The Imitation Game for Educational AI
Shashank Sonkar, Naiming Liu, Xinghe Chen, Richard G. Baraniuk

TL;DR
This paper introduces a novel two-phase Turing-like test to evaluate whether educational AI systems genuinely understand student reasoning by analyzing their ability to generate human-like distractors conditioned on individual misconceptions.
Contribution
It proposes a new evaluation framework that conditions AI responses on individual student mistakes, providing a more accurate measure of AI's understanding of student cognition compared to traditional methods.
Findings
Validated the importance of conditioning on individual responses
Established statistical requirements for high-confidence validation
Demonstrated AI's potential to model student thinking effectively
Abstract
As artificial intelligence systems become increasingly prevalent in education, a fundamental challenge emerges: how can we verify if an AI truly understands how students think and reason?
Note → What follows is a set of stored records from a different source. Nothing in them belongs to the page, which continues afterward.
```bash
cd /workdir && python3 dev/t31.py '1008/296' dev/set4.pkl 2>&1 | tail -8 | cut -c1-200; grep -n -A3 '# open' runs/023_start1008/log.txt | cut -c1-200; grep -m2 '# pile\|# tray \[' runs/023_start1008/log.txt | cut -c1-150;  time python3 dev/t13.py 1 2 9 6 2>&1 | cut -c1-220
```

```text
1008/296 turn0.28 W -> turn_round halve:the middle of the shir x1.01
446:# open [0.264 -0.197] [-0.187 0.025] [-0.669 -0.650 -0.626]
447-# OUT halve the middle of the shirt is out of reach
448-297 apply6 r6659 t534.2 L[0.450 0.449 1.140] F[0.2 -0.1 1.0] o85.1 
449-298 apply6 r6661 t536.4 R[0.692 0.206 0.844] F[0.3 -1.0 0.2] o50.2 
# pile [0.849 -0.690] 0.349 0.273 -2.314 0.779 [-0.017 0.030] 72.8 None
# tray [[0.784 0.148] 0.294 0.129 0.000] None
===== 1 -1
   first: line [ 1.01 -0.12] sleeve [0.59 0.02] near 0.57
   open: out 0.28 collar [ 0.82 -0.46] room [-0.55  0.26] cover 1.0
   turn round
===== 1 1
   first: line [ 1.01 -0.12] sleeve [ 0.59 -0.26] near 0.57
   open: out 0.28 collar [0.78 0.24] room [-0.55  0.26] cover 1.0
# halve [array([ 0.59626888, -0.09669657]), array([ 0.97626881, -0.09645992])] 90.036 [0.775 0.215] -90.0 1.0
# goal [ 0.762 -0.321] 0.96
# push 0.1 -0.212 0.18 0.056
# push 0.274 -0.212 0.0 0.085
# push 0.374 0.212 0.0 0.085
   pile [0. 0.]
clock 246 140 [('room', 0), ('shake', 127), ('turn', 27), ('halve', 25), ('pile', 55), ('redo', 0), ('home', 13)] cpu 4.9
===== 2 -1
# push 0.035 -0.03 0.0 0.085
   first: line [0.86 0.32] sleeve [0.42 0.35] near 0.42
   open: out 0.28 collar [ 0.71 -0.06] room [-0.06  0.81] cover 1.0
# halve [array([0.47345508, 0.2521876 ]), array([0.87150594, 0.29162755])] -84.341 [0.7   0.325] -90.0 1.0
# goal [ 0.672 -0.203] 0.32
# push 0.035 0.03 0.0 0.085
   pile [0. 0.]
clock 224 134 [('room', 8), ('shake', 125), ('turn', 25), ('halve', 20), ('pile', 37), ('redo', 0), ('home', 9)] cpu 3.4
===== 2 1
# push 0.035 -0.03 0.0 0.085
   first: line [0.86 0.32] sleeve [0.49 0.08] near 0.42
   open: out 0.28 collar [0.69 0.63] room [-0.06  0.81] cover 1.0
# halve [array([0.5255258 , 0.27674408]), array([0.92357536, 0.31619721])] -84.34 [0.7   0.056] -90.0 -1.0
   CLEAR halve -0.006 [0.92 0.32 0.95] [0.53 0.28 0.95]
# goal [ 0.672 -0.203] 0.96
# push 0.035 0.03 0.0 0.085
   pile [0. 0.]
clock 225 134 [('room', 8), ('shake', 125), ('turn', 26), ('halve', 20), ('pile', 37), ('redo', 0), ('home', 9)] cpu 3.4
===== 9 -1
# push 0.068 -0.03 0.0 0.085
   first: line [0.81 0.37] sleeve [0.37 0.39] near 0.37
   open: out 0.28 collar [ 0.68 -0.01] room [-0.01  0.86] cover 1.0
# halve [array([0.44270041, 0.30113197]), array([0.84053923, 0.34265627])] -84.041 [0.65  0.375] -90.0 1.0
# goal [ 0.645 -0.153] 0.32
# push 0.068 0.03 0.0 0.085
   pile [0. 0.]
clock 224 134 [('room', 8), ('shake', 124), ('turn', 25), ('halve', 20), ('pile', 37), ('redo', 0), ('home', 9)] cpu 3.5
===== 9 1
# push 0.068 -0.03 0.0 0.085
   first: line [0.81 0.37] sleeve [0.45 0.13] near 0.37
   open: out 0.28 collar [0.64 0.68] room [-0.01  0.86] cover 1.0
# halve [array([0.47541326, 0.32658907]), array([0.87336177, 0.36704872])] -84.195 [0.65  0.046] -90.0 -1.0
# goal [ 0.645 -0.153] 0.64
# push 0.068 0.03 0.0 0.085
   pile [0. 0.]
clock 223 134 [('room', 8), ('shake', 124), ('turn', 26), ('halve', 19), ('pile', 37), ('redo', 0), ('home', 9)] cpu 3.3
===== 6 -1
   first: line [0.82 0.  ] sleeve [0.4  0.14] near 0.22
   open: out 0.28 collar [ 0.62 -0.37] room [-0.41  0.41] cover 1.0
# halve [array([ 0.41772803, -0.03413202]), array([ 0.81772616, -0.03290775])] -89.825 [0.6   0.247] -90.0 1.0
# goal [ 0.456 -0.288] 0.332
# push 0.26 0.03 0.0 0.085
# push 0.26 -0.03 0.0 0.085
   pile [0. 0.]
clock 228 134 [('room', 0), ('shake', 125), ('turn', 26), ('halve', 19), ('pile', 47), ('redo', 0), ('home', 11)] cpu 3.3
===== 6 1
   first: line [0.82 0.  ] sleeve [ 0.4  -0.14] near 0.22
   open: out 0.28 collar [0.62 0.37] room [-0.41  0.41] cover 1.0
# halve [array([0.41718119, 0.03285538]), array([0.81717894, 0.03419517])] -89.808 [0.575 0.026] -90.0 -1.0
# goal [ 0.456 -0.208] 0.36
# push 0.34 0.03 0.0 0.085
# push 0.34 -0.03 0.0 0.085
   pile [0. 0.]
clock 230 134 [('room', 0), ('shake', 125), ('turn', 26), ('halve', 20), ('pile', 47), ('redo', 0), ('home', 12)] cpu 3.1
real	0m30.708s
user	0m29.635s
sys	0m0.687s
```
Traditional evaluation methods like measuring learning gains require lengthy studies confounded by numerous variables. We present a novel evaluation framework based on a two-phase Turing-like test. In Phase 1, students provide open-ended responses to questions, revealing natural misconceptions. In Phase 2, both AI and human experts, conditioned on each student's specific mistakes, generate distractors for new related questions. By analyzing whether students select AI-generated distractors at rates similar to human expert-generated ones, we can validate if the AI models student cognition. We prove this evaluation must be conditioned on individual responses - unconditioned approaches merely target common…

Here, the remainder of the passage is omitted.